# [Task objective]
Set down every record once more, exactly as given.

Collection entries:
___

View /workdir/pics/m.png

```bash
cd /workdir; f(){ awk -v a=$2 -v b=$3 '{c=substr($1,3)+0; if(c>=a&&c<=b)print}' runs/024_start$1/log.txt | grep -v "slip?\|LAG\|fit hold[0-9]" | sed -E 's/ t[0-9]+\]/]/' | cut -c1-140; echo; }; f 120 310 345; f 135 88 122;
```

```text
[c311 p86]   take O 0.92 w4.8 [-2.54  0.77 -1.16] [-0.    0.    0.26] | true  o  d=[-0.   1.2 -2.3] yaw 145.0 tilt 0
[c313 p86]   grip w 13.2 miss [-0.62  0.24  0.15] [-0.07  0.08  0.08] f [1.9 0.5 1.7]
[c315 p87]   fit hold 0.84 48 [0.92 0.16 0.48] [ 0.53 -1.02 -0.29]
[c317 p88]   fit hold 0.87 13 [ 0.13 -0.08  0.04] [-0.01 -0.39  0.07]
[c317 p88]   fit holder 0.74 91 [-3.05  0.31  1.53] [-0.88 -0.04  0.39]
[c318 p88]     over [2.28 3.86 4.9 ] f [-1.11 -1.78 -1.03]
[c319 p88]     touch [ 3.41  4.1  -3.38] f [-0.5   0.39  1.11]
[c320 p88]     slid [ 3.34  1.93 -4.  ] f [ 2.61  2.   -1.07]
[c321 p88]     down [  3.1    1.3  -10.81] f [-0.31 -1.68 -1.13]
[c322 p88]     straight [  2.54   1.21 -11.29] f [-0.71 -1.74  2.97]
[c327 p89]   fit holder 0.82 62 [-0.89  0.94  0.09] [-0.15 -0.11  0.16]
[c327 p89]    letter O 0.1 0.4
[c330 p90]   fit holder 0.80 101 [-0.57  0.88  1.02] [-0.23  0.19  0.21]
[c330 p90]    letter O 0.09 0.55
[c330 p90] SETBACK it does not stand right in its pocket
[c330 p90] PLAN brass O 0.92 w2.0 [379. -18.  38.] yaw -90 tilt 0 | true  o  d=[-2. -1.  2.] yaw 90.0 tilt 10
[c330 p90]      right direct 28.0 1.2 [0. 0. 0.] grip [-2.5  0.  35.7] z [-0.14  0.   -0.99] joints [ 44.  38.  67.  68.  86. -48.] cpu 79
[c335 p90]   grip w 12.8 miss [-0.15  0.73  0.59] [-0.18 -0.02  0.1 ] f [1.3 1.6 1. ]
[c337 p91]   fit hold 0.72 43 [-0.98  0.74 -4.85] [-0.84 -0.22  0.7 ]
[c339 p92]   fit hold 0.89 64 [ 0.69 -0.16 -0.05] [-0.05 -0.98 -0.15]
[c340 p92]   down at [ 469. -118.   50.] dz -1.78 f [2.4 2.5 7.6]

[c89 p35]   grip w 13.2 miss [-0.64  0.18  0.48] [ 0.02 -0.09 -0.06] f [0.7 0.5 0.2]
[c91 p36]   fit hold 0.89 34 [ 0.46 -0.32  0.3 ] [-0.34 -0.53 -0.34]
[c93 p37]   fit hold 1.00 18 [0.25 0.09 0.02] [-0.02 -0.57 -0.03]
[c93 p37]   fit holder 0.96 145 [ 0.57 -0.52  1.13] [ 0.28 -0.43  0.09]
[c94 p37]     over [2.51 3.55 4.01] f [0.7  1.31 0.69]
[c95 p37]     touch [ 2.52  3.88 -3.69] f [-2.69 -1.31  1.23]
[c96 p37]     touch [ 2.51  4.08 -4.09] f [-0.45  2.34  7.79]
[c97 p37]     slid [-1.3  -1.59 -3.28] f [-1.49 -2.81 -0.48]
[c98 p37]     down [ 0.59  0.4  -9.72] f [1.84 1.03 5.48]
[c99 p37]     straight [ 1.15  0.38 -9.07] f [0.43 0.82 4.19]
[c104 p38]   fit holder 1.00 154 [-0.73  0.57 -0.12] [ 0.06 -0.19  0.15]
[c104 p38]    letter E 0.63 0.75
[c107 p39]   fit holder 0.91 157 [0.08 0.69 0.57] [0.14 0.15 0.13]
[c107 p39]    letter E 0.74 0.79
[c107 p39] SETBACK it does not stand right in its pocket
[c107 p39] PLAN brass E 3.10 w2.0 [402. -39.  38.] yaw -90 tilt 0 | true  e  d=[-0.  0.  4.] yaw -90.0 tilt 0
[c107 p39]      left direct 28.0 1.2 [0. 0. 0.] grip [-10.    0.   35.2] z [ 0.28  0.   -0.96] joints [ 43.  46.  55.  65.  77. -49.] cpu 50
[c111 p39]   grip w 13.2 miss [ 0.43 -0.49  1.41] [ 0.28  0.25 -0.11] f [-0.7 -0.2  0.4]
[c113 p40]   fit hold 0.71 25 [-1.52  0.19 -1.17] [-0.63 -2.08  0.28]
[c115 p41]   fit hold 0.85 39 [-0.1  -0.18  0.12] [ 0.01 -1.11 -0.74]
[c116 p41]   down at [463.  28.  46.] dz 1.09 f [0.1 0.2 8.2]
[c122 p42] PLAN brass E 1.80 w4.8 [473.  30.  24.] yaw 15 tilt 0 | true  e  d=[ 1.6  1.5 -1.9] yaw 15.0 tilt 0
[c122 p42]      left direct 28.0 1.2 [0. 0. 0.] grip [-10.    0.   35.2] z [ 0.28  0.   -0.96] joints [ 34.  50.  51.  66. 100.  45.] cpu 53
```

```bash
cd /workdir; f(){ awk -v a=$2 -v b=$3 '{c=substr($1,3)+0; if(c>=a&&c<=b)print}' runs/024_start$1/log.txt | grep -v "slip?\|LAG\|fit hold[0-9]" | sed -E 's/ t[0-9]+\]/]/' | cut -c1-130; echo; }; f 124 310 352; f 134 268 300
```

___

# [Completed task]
View /workdir/pics/m.png

```bash
cd /workdir; f(){ awk -v a=$2 -v b=$3 '{c=substr($1,3)+0; if(c>=a&&c<=b)print}' runs/024_start$1/log.txt | grep -v "slip?\|LAG\|fit hold[0-9]" | sed -E 's/ t[0-9]+\]/]/' | cut -c1-140; echo; }; f 120 310 345; f 135 88 122;
```

```text
[c311 p86]   take O 0.92 w4.8 [-2.54  0.77 -1.16] [-0.    0.    0.26] | true  o  d=[-0.   1.2 -2.3] yaw 145.0 tilt 0
[c313 p86]   grip w 13.2 miss [-0.62  0.24  0.15] [-0.07  0.08  0.08] f [1.9 0.5 1.7]
[c315 p87]   fit hold 0.84 48 [0.92 0.16 0.48] [ 0.53 -1.02 -0.29]
[c317 p88]   fit hold 0.87 13 [ 0.13 -0.08  0.04] [-0.01 -0.39  0.07]
[c317 p88]   fit holder 0.74 91 [-3.05  0.31  1.53] [-0.88 -0.04  0.39]
[c318 p88]     over [2.28 3.86 4.9 ] f [-1.11 -1.78 -1.03]
[c319 p88]     touch [ 3.41  4.1  -3.38] f [-0.5   0.39  1.11]
[c320 p88]     slid [ 3.34  1.93 -4.  ] f [ 2.61  2.   -1.07]
[c321 p88]     down [  3.1    1.3  -10.81] f [-0.31 -1.68 -1.13]
[c322 p88]     straight [  2.54   1.21 -11.29] f [-0.71 -1.74  2.97]
[c327 p89]   fit holder 0.82 62 [-0.89  0.94  0.09] [-0.15 -0.11  0.16]
[c327 p89]    letter O 0.1 0.4
[c330 p90]   fit holder 0.80 101 [-0.57  0.88  1.02] [-0.23  0.19  0.21]
[c330 p90]    letter O 0.09 0.55
[c330 p90] SETBACK it does not stand right in its pocket
[c330 p90] PLAN brass O 0.92 w2.0 [379. -18.  38.] yaw -90 tilt 0 | true  o  d=[-2. -1.  2.] yaw 90.0 tilt 10
[c330 p90]      right direct 28.0 1.2 [0. 0. 0.] grip [-2.5  0.  35.7] z [-0.14  0.   -0.99] joints [ 44.  38.  67.  68.  86. -48.] cpu 79
[c335 p90]   grip w 12.8 miss [-0.15  0.73  0.59] [-0.18 -0.02  0.1 ] f [1.3 1.6 1. ]
[c337 p91]   fit hold 0.72 43 [-0.98  0.74 -4.85] [-0.84 -0.22  0.7 ]
[c339 p92]   fit hold 0.89 64 [ 0.69 -0.16 -0.05] [-0.05 -0.98 -0.15]
[c340 p92]   down at [ 469. -118.   50.] dz -1.78 f [2.4 2.5 7.6]

[c89 p35]   grip w 13.2 miss [-0.64  0.18  0.48] [ 0.02 -0.09 -0.06] f [0.7 0.5 0.2]
[c91 p36]   fit hold 0.89 34 [ 0.46 -0.32  0.3 ] [-0.34 -0.53 -0.34]
[c93 p37]   fit hold 1.00 18 [0.25 0.09 0.02] [-0.02 -0.57 -0.03]
[c93 p37]   fit holder 0.96 145 [ 0.57 -0.52  1.13] [ 0.28 -0.43  0.09]
[c94 p37]     over [2.51 3.55 4.01] f [0.7  1.31 0.69]
[c95 p37]     touch [ 2.52  3.88 -3.69] f [-2.69 -1.31  1.23]
[c96 p37]     touch [ 2.51  4.08 -4.09] f [-0.45  2.34  7.79]
[c97 p37]     slid [-1.3  -1.59 -3.28] f [-1.49 -2.81 -0.48]
[c98 p37]     down [ 0.59  0.4  -9.72] f [1.84 1.03 5.48]
[c99 p37]     straight [ 1.15  0.38 -9.07] f [0.43 0.82 4.19]
[c104 p38]   fit holder 1.00 154 [-0.73  0.57 -0.12] [ 0.06 -0.19  0.15]
[c104 p38]    letter E 0.63 0.75
[c107 p39]   fit holder 0.91 157 [0.08 0.69 0.57] [0.14 0.15 0.13]
[c107 p39]    letter E 0.74 0.79
[c107 p39] SETBACK it does not stand right in its pocket
[c107 p39] PLAN brass E 3.10 w2.0 [402. -39.  38.] yaw -90 tilt 0 | true  e  d=[-0.  0.  4.] yaw -90.0 tilt 0
[c107 p39]      left direct 28.0 1.2 [0. 0. 0.] grip [-10.    0.   35.2] z [ 0.28  0.   -0.96] joints [ 43.  46.  55.  65.  77. -49.] cpu 50
[c111 p39]   grip w 13.2 miss [ 0.43 -0.49  1.41] [ 0.28  0.25 -0.11] f [-0.7 -0.2  0.4]
[c113 p40]   fit hold 0.71 25 [-1.52  0.19 -1.17] [-0.63 -2.08  0.28]
[c115 p41]   fit hold 0.85 39 [-0.1  -0.18  0.12] [ 0.01 -1.11 -0.74]
[c116 p41]   down at [463.  28.  46.] dz 1.09 f [0.1 0.2 8.2]
[c122 p42] PLAN brass E 1.80 w4.8 [473.  30.  24.] yaw 15 tilt 0 | true  e  d=[ 1.6  1.5 -1.9] yaw 15.0 tilt 0
[c122 p42]      left direct 28.0 1.2 [0. 0. 0.] grip [-10.    0.   35.2] z [ 0.28  0.   -0.96] joints [ 34.  50.  51.  66. 100.  45.] cpu 53
```

```bash
cd /workdir; f(){ awk -v a=$2 -v b=$3 '{c=substr($1,3)+0; if(c>=a&&c<=b)print}' runs/024_start$1/log.txt | grep -v "slip?\|LAG\|fit hold[0-9]" | sed -E 's/ t[0-9]+\]/]/' | cut -c1-130; echo; }; f 124 310 352; f 134 268 300
```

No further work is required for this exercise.